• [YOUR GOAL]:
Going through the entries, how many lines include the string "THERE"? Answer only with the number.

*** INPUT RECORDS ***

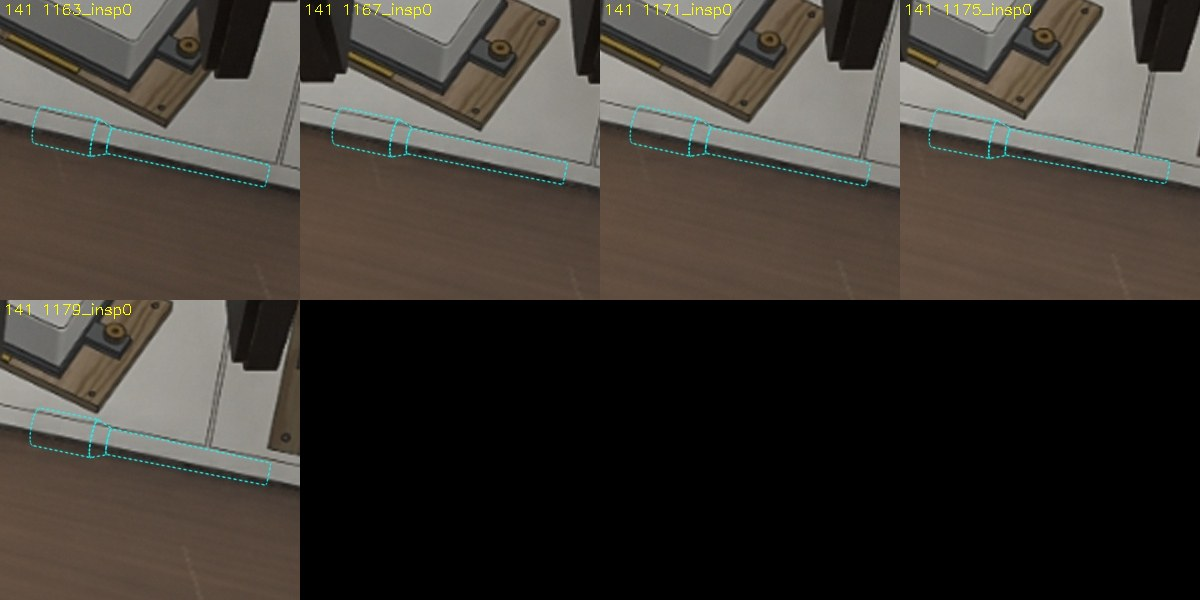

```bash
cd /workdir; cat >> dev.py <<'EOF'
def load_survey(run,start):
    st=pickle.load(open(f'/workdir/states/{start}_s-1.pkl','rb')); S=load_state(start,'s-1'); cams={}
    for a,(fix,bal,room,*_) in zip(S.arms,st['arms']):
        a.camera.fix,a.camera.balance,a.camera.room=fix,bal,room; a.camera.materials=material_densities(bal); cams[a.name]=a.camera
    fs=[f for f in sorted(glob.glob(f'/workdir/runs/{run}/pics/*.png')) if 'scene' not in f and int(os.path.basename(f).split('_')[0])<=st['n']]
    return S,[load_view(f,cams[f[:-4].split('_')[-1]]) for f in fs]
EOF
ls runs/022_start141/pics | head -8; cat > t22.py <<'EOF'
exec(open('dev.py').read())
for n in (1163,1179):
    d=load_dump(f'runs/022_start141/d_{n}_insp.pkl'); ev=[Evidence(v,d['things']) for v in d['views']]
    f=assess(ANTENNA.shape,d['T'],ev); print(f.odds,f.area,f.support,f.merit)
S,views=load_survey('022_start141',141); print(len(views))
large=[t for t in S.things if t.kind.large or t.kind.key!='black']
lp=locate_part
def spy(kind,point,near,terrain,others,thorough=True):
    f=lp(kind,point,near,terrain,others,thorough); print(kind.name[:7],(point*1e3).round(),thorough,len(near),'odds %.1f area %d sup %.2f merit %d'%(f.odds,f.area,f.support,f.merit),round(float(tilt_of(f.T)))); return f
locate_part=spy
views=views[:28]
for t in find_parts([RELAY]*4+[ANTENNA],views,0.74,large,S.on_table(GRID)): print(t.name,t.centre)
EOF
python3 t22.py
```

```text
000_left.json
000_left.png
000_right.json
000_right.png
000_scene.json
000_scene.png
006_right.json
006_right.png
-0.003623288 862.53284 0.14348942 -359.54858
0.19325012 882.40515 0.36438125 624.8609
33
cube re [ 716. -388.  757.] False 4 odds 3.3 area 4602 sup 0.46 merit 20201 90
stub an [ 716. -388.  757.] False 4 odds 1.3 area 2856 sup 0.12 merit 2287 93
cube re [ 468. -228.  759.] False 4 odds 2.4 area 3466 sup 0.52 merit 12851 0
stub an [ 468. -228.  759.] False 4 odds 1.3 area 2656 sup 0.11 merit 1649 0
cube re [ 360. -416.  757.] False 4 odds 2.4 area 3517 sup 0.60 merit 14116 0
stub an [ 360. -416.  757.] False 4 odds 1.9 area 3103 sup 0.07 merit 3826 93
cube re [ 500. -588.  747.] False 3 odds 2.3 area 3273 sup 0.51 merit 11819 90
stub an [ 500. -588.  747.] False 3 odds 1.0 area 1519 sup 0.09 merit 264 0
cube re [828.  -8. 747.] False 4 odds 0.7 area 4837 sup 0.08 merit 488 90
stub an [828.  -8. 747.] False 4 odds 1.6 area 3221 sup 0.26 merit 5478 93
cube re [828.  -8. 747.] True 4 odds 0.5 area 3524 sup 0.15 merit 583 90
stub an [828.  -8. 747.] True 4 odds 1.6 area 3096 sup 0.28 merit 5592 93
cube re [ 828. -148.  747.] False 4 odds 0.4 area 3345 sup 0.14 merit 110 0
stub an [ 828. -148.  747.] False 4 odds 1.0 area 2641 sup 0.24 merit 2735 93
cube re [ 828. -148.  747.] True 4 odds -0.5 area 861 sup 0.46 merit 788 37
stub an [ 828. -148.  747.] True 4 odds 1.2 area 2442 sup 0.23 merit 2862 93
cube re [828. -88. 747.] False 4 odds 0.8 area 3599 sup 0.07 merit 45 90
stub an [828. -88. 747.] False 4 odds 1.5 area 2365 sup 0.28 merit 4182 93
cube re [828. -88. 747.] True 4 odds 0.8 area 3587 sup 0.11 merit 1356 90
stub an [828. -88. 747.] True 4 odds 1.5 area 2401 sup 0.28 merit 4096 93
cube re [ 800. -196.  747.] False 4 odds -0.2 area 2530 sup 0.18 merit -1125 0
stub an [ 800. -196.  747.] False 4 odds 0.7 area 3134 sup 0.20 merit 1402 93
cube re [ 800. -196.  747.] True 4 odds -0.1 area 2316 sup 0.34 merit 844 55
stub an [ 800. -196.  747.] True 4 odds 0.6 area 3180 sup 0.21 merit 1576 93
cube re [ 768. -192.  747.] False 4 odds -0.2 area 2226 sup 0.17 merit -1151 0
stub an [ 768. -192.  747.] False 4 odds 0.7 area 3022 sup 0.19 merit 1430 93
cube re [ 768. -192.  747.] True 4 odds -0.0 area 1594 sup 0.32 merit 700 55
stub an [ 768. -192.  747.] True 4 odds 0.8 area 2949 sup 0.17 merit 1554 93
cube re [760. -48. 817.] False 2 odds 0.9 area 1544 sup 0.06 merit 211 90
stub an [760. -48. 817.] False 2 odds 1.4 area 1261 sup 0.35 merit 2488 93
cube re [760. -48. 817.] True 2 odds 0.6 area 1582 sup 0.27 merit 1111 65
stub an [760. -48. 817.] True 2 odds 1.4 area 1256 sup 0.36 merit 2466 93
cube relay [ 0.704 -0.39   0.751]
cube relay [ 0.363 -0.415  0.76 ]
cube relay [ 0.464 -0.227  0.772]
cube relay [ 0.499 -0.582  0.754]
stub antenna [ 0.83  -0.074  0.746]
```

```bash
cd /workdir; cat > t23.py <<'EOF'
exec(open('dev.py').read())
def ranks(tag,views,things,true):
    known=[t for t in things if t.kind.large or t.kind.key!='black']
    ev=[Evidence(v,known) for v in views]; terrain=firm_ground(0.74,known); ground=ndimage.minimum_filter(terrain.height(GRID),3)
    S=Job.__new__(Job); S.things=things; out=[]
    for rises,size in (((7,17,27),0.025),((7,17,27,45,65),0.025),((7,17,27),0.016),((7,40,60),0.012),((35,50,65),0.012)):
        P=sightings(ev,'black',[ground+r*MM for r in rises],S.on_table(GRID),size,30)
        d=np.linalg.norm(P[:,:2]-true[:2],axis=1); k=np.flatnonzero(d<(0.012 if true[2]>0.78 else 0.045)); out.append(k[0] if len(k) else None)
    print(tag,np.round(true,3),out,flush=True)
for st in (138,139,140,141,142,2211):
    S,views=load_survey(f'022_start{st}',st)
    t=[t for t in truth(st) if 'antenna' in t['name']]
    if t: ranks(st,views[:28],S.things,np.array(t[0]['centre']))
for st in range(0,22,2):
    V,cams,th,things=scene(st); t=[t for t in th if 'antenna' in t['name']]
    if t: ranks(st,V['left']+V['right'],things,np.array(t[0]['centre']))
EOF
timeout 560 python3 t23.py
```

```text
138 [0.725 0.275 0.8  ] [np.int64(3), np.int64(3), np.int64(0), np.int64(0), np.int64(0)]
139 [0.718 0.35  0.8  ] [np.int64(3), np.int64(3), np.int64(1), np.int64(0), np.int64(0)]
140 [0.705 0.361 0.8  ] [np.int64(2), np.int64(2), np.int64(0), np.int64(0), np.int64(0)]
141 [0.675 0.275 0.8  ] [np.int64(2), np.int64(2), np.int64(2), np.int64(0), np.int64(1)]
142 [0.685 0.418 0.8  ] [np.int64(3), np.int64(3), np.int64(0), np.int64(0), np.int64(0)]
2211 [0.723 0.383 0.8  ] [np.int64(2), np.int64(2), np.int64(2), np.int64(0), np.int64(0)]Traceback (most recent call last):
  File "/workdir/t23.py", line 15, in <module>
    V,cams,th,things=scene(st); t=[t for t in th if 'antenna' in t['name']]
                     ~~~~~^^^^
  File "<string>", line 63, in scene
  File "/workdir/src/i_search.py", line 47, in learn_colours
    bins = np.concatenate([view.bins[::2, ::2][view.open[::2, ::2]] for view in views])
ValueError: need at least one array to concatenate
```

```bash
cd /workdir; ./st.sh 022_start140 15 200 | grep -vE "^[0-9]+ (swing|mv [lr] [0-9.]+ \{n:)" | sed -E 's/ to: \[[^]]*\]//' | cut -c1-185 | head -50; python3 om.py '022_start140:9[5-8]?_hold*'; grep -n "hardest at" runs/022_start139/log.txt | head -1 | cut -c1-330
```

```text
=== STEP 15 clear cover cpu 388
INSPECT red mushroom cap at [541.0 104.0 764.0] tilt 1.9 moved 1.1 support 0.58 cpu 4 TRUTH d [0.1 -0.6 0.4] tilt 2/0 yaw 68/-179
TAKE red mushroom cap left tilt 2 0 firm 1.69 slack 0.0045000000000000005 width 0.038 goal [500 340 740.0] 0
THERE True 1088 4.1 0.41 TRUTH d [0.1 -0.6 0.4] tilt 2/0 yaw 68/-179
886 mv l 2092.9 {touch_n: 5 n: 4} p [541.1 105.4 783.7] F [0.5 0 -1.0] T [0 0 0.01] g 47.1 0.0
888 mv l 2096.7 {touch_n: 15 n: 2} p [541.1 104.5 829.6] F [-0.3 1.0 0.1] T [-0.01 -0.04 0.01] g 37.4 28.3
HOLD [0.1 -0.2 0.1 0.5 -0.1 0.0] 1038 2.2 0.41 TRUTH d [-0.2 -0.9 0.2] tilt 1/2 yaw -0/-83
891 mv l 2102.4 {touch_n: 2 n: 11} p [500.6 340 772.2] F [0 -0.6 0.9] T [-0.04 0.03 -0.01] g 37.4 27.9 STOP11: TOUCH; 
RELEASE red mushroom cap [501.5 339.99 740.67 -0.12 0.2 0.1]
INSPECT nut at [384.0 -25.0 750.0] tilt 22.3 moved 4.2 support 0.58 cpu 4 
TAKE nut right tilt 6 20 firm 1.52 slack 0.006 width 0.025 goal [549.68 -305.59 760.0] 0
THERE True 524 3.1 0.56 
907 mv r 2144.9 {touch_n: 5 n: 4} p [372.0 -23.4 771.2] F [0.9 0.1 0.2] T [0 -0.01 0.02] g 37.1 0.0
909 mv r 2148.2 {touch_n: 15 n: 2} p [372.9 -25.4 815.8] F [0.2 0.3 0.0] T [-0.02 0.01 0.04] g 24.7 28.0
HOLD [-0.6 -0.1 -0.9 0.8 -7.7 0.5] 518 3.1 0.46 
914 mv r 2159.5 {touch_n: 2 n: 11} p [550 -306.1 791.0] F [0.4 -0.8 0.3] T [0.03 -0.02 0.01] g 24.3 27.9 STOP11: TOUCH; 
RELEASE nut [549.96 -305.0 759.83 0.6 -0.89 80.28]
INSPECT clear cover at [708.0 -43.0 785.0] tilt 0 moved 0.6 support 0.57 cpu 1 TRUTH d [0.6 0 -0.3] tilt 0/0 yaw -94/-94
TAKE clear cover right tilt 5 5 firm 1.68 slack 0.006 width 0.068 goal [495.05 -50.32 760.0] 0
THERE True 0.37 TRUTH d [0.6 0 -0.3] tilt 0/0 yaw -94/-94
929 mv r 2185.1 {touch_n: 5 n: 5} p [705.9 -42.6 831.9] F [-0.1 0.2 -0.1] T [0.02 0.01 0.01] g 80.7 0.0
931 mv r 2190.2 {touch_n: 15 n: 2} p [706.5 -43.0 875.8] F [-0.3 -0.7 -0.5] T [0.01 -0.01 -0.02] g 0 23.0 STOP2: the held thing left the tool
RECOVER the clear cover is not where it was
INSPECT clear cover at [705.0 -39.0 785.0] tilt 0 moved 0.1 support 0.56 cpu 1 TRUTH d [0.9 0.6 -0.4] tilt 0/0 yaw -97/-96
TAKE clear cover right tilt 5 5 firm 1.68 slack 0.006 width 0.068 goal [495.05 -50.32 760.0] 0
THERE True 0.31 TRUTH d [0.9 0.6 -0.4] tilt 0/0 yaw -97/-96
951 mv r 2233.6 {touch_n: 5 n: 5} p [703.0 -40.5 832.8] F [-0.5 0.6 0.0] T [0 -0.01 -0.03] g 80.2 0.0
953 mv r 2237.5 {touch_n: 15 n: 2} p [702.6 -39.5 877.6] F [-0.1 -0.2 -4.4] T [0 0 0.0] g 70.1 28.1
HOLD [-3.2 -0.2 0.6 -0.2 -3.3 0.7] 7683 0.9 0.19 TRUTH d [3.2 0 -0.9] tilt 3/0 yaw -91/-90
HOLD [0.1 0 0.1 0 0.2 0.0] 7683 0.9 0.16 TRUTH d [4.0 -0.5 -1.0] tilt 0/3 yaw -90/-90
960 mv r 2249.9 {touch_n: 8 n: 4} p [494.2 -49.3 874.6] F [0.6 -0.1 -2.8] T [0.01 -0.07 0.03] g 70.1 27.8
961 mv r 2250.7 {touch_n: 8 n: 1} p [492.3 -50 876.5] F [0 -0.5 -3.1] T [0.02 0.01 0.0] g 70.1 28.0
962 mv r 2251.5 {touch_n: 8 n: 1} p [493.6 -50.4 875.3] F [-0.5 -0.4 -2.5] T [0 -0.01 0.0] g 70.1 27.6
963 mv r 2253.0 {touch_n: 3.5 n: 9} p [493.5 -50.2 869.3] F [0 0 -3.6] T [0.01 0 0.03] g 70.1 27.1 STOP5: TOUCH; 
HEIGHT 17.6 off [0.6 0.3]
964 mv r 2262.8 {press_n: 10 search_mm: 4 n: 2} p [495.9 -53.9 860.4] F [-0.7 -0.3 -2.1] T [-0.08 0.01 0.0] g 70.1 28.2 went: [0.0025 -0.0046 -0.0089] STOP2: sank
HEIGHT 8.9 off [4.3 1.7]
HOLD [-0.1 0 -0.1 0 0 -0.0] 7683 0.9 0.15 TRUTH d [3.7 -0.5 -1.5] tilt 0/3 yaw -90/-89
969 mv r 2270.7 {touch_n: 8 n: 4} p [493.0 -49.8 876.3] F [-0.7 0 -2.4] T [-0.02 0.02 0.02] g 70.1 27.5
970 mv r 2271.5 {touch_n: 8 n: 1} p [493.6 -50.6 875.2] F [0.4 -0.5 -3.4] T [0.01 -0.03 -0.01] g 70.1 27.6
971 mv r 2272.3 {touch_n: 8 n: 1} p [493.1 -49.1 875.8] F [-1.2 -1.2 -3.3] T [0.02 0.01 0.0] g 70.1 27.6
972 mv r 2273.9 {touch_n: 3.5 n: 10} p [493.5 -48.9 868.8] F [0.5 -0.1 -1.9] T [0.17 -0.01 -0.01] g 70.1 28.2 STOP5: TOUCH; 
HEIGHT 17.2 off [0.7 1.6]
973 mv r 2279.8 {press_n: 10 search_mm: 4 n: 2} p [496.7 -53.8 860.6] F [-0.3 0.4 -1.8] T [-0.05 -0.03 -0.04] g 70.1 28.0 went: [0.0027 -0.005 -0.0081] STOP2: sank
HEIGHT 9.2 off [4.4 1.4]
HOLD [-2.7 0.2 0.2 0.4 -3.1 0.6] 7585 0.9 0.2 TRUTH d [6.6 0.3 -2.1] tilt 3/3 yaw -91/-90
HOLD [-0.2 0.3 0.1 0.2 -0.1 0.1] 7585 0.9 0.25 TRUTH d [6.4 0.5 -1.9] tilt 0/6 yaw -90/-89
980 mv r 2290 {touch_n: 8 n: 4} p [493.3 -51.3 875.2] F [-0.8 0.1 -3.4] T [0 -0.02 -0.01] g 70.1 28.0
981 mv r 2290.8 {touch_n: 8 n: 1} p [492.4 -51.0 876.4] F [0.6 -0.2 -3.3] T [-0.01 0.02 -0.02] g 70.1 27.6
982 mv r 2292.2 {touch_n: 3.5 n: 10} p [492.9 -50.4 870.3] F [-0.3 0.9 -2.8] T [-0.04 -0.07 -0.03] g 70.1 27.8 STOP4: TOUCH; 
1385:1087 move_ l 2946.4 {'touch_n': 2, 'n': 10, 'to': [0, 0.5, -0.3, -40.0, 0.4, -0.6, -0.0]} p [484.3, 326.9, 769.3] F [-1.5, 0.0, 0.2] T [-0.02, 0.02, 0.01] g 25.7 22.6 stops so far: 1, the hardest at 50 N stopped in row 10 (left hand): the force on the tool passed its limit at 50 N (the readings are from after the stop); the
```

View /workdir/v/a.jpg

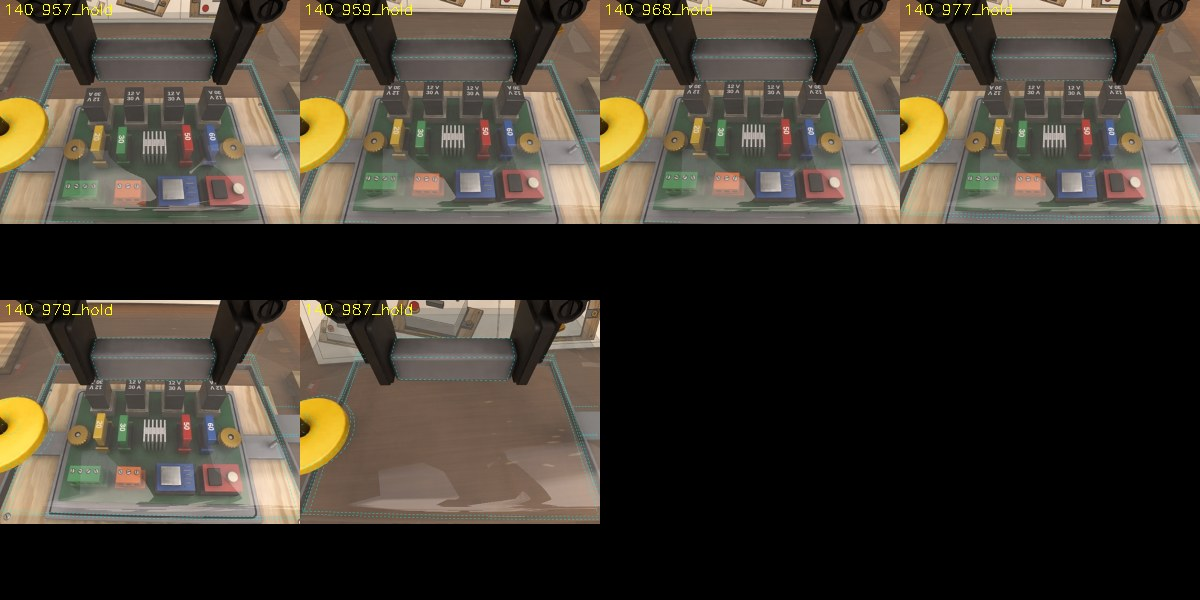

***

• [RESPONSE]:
4